In 1944, the D-Day invasion took place during World War two. That same year PCB’s were officially declared toxic. But nobody told my great grandfather. Monsanto salesmen were warned to stay clear of the chemicals. That information didn’t filter down to any of the black men working maintenance jobs at the plant. The company didn’t even provide protective gear. All of those details would be in the lawsuit against Monsanto that was coming. My mother told stories about her grandfather, that’s my great grandfather Rayfield Horton. He would come home and take off his boots and uniform after a day cleaning up at the Monsanto plant. My mother and her brothers and sisters would take turns putting on his work boots and stomp around the house.

That would go on until my great grandfather retired in 1969. That’s the year Astronauts landed on the Moon. It’s also when my family started getting sick. By the mid-nineteen seventies, all three of my surviving great grandparents had suffered strokes. They were only in their late forties and early fifties.
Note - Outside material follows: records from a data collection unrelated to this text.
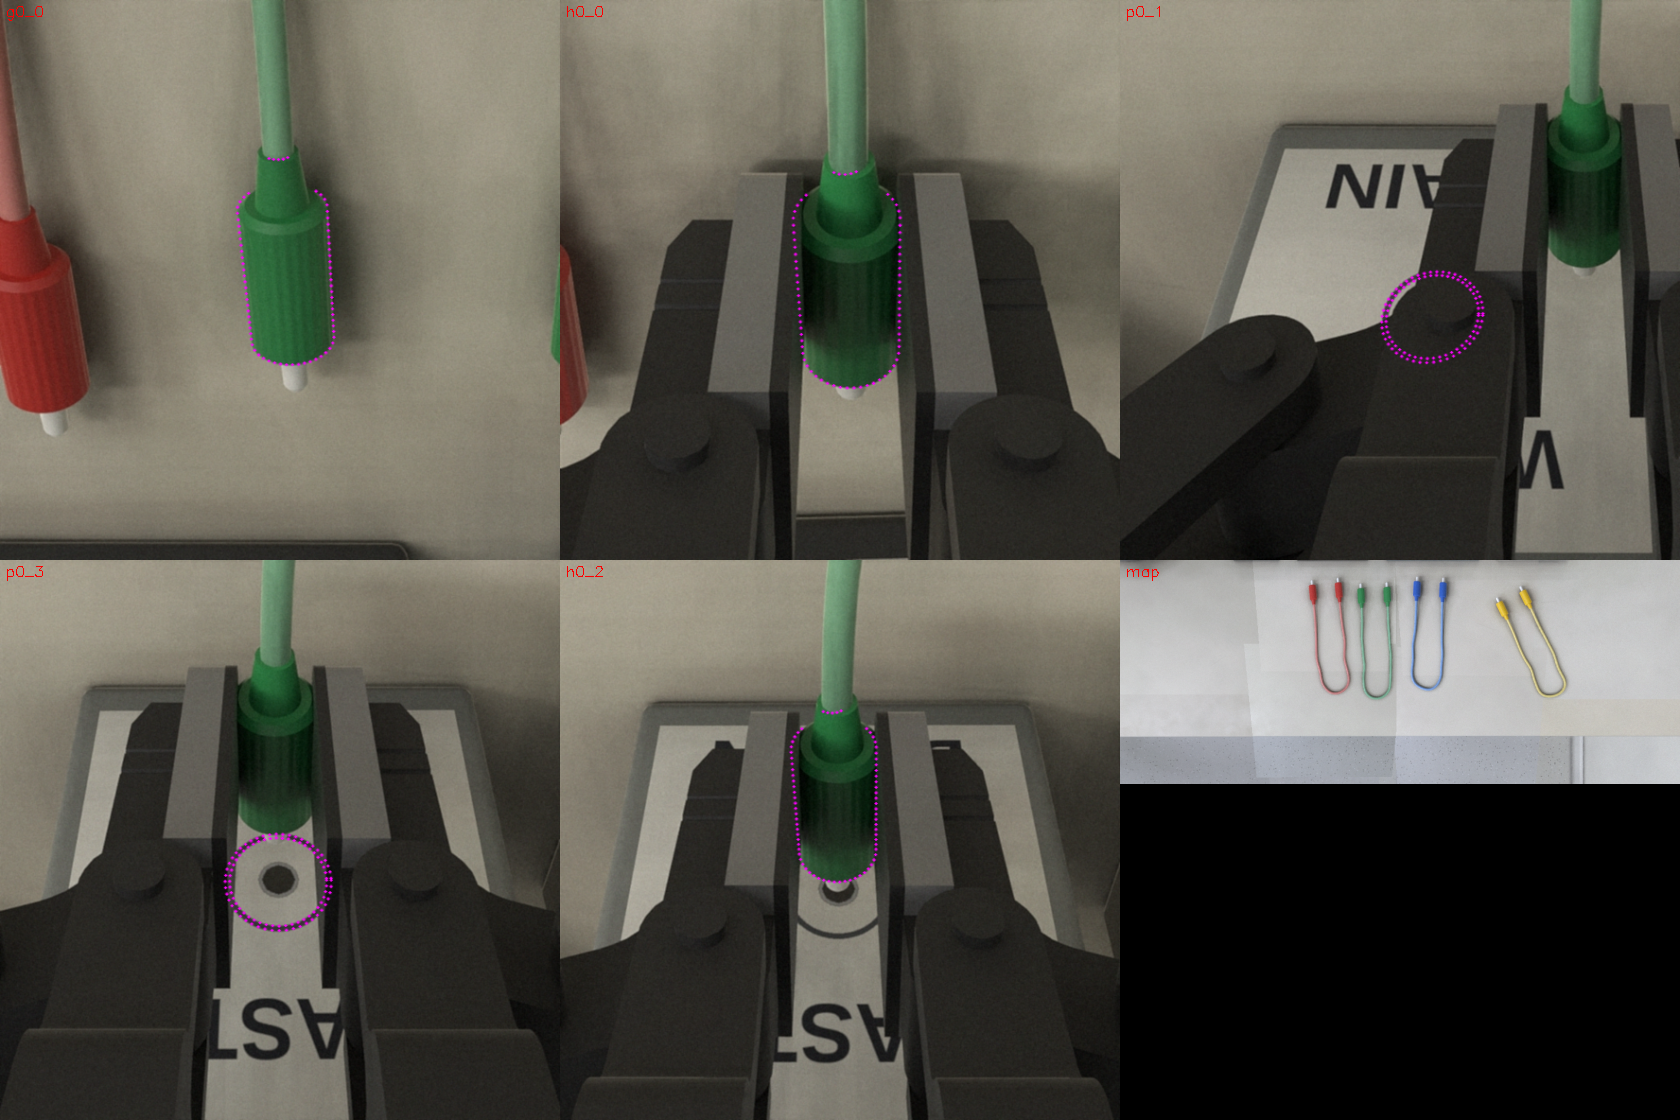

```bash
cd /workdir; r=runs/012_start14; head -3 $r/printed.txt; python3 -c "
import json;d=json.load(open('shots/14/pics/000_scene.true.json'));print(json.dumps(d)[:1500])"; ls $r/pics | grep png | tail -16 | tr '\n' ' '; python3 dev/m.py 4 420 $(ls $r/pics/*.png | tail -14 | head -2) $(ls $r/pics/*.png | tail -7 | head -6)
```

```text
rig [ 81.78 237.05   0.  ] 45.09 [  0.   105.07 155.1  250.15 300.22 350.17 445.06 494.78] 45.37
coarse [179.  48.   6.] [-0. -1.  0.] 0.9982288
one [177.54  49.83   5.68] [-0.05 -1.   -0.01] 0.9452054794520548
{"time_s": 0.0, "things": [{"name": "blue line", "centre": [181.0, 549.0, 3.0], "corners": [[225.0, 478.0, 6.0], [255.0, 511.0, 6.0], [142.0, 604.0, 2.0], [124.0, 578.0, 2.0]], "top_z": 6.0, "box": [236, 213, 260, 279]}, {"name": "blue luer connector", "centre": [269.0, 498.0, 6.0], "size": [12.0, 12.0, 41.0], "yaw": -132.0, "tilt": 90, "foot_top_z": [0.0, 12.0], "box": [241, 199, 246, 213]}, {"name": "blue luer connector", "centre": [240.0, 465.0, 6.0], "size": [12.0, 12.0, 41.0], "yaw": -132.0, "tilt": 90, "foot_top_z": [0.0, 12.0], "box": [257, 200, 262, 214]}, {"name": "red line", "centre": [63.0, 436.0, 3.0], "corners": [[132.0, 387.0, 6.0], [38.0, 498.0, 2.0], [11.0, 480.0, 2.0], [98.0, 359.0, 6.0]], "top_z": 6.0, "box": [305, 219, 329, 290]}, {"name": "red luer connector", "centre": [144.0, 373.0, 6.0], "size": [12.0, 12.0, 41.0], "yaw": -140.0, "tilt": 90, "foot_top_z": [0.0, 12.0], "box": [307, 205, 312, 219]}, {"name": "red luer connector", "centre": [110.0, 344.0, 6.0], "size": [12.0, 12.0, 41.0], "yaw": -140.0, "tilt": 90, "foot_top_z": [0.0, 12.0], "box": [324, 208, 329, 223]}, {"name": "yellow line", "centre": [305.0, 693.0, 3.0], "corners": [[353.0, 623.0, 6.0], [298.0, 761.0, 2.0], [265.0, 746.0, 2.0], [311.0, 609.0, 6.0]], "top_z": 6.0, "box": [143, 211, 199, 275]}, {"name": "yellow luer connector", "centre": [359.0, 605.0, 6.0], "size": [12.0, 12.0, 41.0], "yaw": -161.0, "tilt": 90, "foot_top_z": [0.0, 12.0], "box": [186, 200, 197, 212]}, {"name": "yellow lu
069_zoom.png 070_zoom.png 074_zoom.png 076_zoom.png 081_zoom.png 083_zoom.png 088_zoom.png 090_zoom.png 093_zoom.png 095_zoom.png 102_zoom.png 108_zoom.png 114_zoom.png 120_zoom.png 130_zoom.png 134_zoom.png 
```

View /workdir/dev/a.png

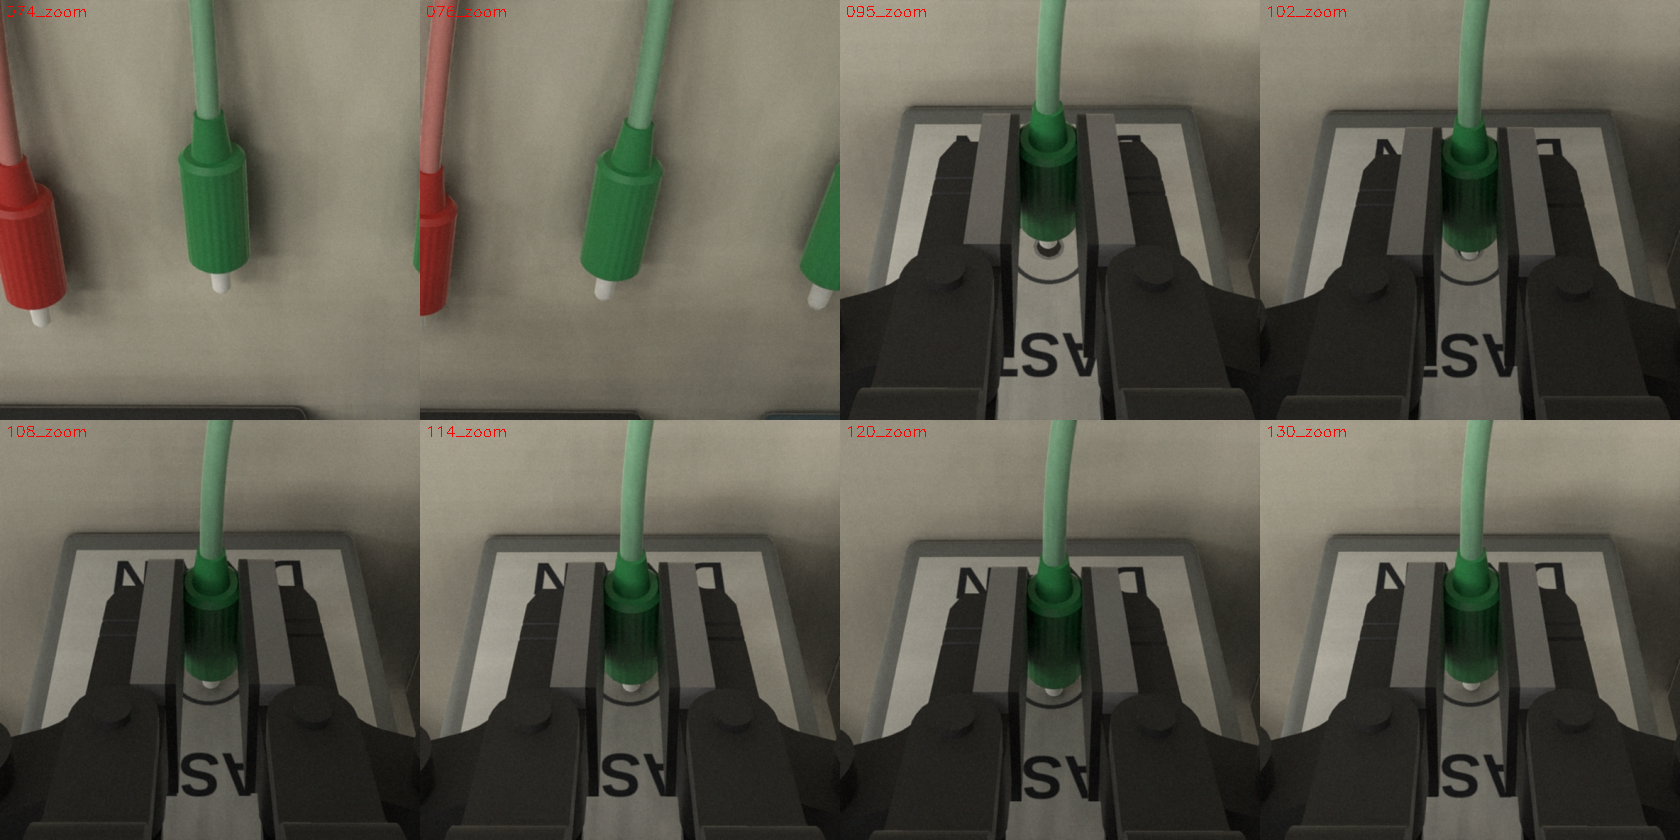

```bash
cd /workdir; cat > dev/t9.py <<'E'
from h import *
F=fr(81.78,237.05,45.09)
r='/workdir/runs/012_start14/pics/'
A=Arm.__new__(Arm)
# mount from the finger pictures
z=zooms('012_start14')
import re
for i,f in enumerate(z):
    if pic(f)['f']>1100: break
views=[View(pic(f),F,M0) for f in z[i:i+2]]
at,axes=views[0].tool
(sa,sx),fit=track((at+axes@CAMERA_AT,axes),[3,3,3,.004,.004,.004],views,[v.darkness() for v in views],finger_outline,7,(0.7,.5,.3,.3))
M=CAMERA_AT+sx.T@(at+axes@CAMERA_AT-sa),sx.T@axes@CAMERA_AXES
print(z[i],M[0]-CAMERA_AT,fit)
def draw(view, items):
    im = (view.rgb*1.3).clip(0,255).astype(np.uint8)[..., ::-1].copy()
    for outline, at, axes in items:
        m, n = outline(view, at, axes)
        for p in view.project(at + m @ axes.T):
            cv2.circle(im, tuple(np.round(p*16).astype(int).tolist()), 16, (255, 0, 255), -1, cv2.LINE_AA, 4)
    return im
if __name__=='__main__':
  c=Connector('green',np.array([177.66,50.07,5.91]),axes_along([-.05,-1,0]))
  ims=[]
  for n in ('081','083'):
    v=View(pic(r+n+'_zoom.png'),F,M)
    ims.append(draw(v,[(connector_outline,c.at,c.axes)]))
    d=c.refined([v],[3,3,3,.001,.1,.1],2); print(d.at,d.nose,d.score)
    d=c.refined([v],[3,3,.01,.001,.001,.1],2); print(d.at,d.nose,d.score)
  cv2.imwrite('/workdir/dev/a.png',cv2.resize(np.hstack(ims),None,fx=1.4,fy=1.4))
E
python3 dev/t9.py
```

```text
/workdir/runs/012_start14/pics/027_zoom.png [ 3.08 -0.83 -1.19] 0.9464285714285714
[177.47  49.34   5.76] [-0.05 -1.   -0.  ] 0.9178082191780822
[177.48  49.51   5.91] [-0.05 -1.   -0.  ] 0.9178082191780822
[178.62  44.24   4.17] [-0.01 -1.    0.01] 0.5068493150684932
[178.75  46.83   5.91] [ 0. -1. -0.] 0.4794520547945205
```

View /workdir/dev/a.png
My great grandmother Pearlie Mae was diagnosed with late-stage breast cancer. During that time, that illness was a taboo subject. For that reason, many Blacks were unaware of the symptoms of cancer. Also, my mother’s family only went to the doctor if they were really sick. That meant few, if any, annual physicals.

In 1977, Monsanto was pressured to quit making PCBs. Two years later, the EPA ordered a nation-wide ban. That was too late to save my great grandmother. Her cancer had progressed too far by the time she was diagnosed. She decided against receiving treatment and died in 1979.

During the 1990s, my mother’s generation began to experience severe health problems. Women went into preterm labor or suffered pre-eclampsia. Their newborn children had congenital defects. My own brother was born at only twenty-five weeks. He was diagnosed with cerebral palsy when he was a year old. A family friend lost twin baby daughters due to complications.

Around this time, my family started investigating the impact of PCBs. They all had blood tests taken. Both of my parents, my aunt, and my older brother had higher levels of PCB’s than the federal government considered safe.

My mother recalled playing in ditches around Anniston when she was young. She and her family and friends made mud pies, ate fish from Snow’s creek, and drank the water. A jury later found that Monsanto had dumped PCBs in many of those spots.

In 2003, the residents of Anniston won a lawsuit against Monsanto. The chemical giant, and its subsidiary called Solutia, paid seven hundred million dollars to more than twenty thousand Anniston residents. The money was to cover damages, court fees, the cleanup of PCB pollution, and research. The checks were also supposed to cover medical bills. But, it was a bittersweet victory since no dollar amount can restore health that was permanently damaged.

As for me, I spent so much time growing up around doctors and hospitals, that medical school was an obvious choice for my career. I’ll begin my studies at the University of Pennsylvania later this year. As the world looks back on twenty years since the Monsanto settlement, it’s what money doesn’t buy that hurts.

Two years after the settlement, my extended family gathered together for we knew was my grandmother’s last birthday. We all called her Nanny. Her cancer had metastasized to her brain. I was too young to know what that meant. But, I remember Nanny growing more frail every time I saw her. On the weekends, she used to sit me in her lap with a copy of the book Pippi Longstocking. Nanny used to read to me and challenge me to spell and pronounce the big words. Her illness worsened to the point that you could barely understand what she was saying. We never finished that book and no settlement will change that.

Editor's note:

Alabama Public Radio contacted the Bayer company which bought out Monsanto in 2018. APR offered Bayer the chance to heard on issues related to PCB’s in Anniston. Those emails went unanswered.